Considerações sobre a formalização na economia

1. A formalização é um processo de amadurecimento comum a todas as ciências (ou melhor: a todo ramo da Ciência). Aconteceu primeiramente com a física e astronomia através de Newton, Galilei, etc. Depois, com a Química, nas figuras de Lavoisier, Avogadro, Berzelius, etc. E assim por diante. Até a filosofia se formalizou no séc. XX, mediante a filosofia analítica. Na economia não teria como ser diferente.

2. A economia foi a primeira das ciências sociais/humanas a se formalizar por, creio, dois motivos: (i) a agência econômica é mais fácil de ser tratada formalmente do que o objeto de estudos da sociologia, por exemplo; (ii) a economia trata majoritariamente de objetos quantificáveis por natureza, como preços e commodities. Mas a formalização está acontecendo nas outras ciências sociais. Por exemplo, um ramo da História chamado cliometria, que faz um tratamento formal e quantitativo dos acontecimentos históricas, está crescendo cada vez mais.

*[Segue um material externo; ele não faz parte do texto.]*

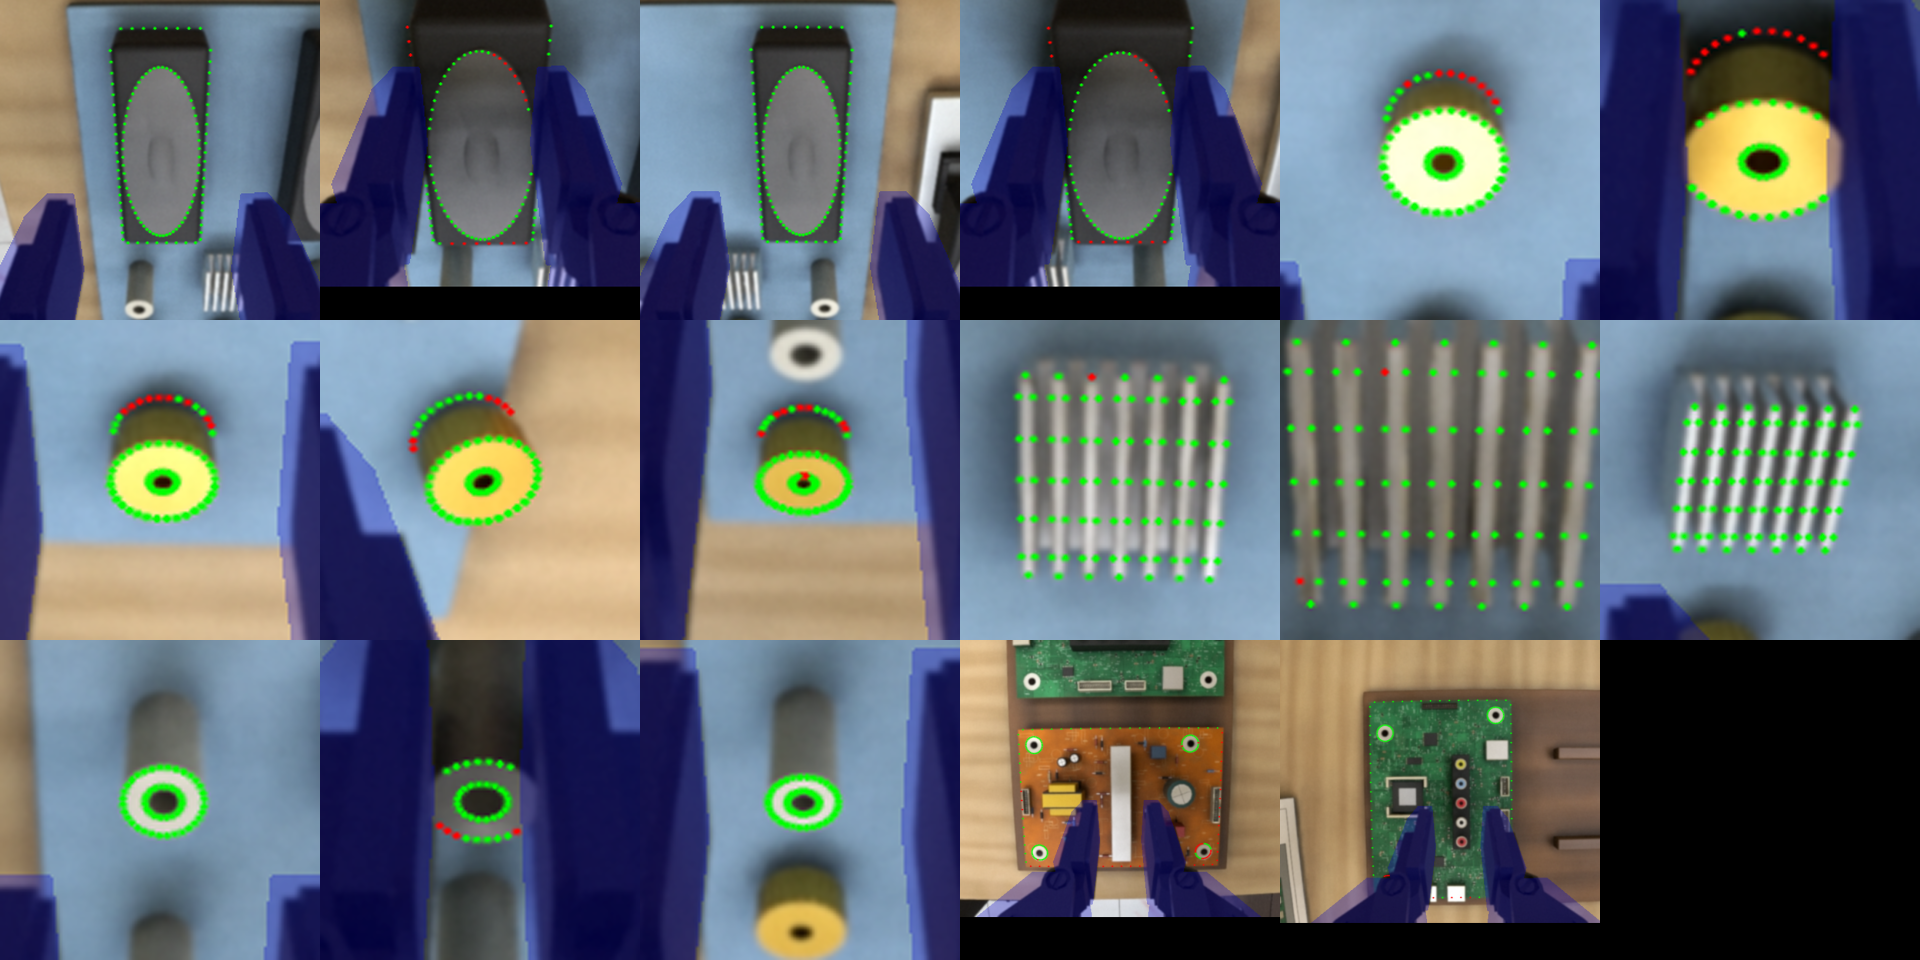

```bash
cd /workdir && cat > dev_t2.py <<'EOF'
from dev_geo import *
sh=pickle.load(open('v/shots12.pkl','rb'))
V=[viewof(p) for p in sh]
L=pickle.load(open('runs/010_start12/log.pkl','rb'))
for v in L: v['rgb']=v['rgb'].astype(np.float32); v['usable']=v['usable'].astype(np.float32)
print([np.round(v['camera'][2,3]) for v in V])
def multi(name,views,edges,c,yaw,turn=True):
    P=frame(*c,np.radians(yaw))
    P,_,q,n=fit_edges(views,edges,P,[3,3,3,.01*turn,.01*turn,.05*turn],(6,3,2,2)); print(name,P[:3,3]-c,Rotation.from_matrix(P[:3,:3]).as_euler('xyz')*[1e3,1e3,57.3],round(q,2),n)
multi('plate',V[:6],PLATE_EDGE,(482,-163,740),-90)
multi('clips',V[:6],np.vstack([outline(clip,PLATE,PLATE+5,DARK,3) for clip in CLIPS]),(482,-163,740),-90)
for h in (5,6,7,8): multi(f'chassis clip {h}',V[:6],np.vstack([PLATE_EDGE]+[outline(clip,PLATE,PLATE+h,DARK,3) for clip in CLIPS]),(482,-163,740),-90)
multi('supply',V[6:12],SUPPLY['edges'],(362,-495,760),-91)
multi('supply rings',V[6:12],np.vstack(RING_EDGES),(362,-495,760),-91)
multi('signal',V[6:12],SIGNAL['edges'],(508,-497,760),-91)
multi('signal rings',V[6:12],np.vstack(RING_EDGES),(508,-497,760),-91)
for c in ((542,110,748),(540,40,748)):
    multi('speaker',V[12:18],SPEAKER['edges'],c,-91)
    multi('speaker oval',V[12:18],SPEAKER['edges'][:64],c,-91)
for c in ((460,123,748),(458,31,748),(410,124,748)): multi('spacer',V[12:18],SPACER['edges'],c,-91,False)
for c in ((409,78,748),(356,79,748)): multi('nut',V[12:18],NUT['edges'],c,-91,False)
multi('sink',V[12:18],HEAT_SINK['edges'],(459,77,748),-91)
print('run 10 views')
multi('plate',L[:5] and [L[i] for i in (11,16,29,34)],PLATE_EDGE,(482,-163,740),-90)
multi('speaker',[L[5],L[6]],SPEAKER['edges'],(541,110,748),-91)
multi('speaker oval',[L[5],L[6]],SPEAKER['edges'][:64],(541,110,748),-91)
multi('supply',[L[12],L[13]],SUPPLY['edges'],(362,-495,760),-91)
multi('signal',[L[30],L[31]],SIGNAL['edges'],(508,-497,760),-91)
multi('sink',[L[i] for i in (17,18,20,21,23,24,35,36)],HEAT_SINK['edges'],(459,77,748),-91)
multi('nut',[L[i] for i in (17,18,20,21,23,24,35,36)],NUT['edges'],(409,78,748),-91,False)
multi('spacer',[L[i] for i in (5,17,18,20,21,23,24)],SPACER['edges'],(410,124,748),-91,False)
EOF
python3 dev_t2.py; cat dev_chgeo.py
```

3. Deixa eu dar aqui dois exemplos de áreas onde a economia avançou após se formalizar, áreas essas que até então pululavam com discussões estéreis e nebulosas:

(i) O conceito de capital. Na década de 30 havia um debate infindável entre Hayek e Knight sobre o que exatamente seria capital. Até chegar Hicks com seu hoje clássico Valor e Capital e pôr um fim à discussão: Hicks considerou capital como sendo commodity datada no tempo. Isso o permitiu dar um tratamento matemático ao capital que lhe levou a muitos teoremas.

(ii) O conceito de expectativas. Quem popularizou a ideia de que as expectativas influenciam o comportamento da economia no nível macro foi Keynes, mas ele tratou essa questão de uma forma nebulosa e ambígua (aliás, como quase tudo vindo dele, diga-se). Friedman formalizou o conceito de expectativas, e essa formalização o permitiu inclusive fazer uma previsão acurada (coisa rara em economia): a saber, que o trade-off entre inflação e desemprego não duraria mais tanto tempo.

4. A formalização fornece clareza e consistência à teoria, e isso permite enormes avanços; mas, por outro lado, diminui o poder de elucubração fora-da-caixa e pensamento vanguardista.

Explico: há certas ideias que são tão diferentes das teorias pré-existentes que não existe um framework formal no qual o autor possa inserí-las. Então existem certos autores que preferem deixar de lado a formalização e tratar sua teoria na linguagem natural mesmo, pois eles têm uma intuição muito forte de que a teoria deve estar correta. O grande problema, ao meu ver, é teimar na persistência da linguagem natural mesmo quando as ferramentas para a formalização já estão disponíveis.

Deixa eu dar dois exemplos em economia (vários outros podem ser dados para outras ciências):

(i) O conceito de Israel Kirzner de empreendedor como um agente alerta que faz arbitragem. Essa teoria foi parcialmente formalizada nos anos 80 por dois economistas da UCLA, mas na época da sua criação original não havia como Kirzner encaixá-la em nenhum framework formal (e, na verdade, tal autor tem aversão à formalização por questões metodológicas). (Ver, a esse respeito, aqui).

(ii) As teorias dos antigos economistas do desenvolvimento (Rosenstein-Rodan, Hirschmann, etc.) de que países precisam de economias de escala para se desenvolver (o chamado “Big Push”). Como na época da criação de tais teorias não existia nenhum modelo formal que desse conta das economias de escala, esses economistas fizeram uso apenas da linguagem natural. O tratamento formal das economias de escala surgiu apenas em 77 com Stiglitz e Dixit, e a formalização das ideias dos economistas do desenvolvimento surgiu só nos anos 80 nos trabalhos de Vishny, Shleifer e outros. (Ver, a esse respeito, aqui).